A humanistic economy
-You participate in the Esade Alumni Mentoring Programme. What has this experience meant to you?
It is very gratifying to participate in Esade Alumni Mentoring, because it allows me to meet people with professional concerns and interesting projects. They are people from younger generations and different socioeconomic contexts, and yet I see similarities in their entrepreneurial attitude. Their professional ambitions inspire me and generate empathy in me. Their achievements, their problems and the lessons they learn are also inspiring to me.
-In your professional experience, what is creativity and how can we foster it?
Creativity in the professional sphere is a constant attitude of intellectual curiosity, of analysing results, of empathy towards other people’s problems, of great ingenuity to see problems as “adventures” to be solved.

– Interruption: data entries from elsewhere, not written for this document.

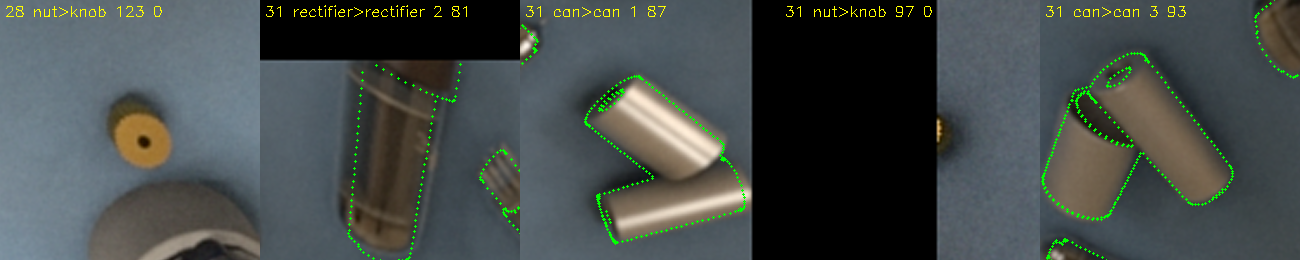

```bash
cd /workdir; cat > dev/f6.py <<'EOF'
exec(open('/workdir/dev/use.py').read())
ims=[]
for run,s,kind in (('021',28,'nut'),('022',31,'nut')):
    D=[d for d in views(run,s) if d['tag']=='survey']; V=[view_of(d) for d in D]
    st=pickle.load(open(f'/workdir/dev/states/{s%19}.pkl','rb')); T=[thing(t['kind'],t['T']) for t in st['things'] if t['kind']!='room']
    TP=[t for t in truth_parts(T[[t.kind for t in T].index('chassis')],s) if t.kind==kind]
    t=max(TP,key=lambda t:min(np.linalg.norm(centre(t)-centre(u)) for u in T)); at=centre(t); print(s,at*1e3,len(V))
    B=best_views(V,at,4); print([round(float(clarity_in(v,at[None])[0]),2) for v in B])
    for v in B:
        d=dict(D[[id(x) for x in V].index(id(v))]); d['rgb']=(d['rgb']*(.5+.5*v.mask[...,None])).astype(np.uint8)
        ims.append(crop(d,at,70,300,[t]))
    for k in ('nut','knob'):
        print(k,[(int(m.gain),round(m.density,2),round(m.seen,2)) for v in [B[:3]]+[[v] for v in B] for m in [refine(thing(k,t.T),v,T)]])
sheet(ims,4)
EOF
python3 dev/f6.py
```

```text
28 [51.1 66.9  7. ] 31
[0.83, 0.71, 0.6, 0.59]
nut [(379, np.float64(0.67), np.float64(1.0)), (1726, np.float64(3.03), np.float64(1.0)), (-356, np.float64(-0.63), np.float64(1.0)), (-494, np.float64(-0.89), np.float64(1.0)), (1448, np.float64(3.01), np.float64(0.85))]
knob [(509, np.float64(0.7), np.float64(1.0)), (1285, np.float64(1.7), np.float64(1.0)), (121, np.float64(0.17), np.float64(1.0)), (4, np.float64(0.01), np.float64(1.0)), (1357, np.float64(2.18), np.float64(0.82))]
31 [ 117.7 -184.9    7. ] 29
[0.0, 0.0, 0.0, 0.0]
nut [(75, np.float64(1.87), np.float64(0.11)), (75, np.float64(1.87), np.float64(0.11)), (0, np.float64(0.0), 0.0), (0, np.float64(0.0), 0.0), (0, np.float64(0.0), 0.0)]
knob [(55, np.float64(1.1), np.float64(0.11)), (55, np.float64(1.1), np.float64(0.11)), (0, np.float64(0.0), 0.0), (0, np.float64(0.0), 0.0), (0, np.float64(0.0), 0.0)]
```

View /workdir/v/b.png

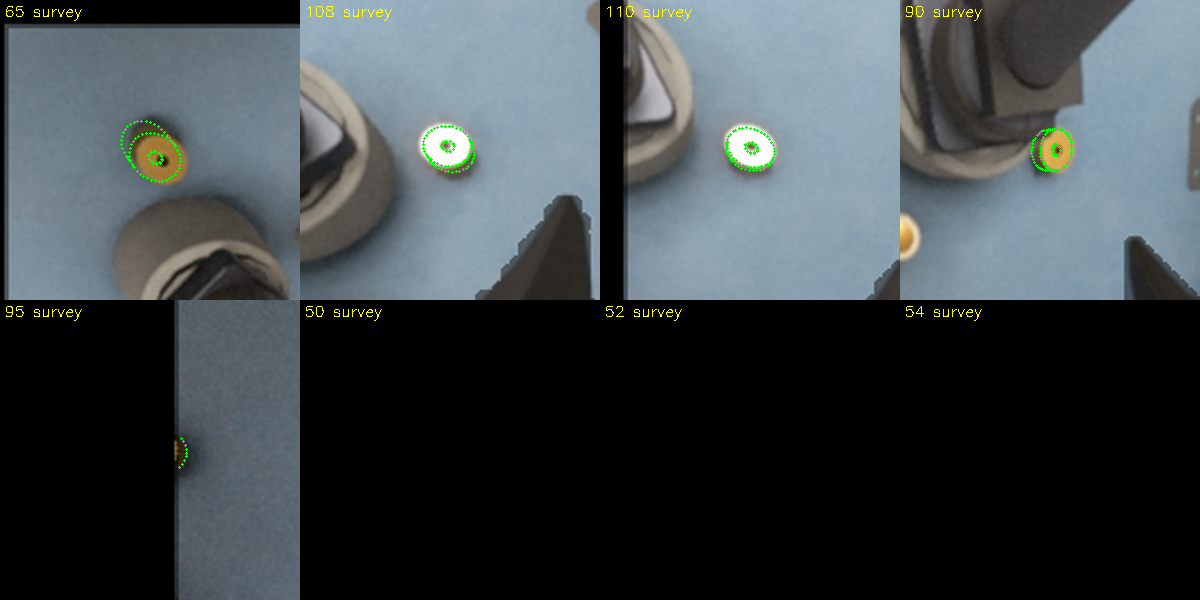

To foster creativity in the world of business and entrepreneurship, you also have to make mistakes, recognise and accept those mistakes, and start again on other paths.
“It is our responsibility to create value as individuals so that society as a whole can move forward”
-How has Esade influenced you and what values have accompanied you throughout your professional career?
In the 1990s, Esade was the gateway to the business world of Barcelona – a guarantee of quality that would enable you to apply for jobs that would pave the way for a corporate career.
But even more than that, belonging to Esade means believing in the humanistic side of economics. Business and entrepreneurs are an active part of social advancement. It is our responsibility to create value as individuals so that society as a whole can move forward.
-How has belonging to a community like Esade Alumni provided support for your international experiences?
I opted for internationalisation. I left Barcelona and headed to Mexico, Brazil and, finally, the United States. I always kept in contact with the Esade Alumni chapters in those countries, because it was an element of connection. Over the years, it has enabled me to generate a network of trust and shared values.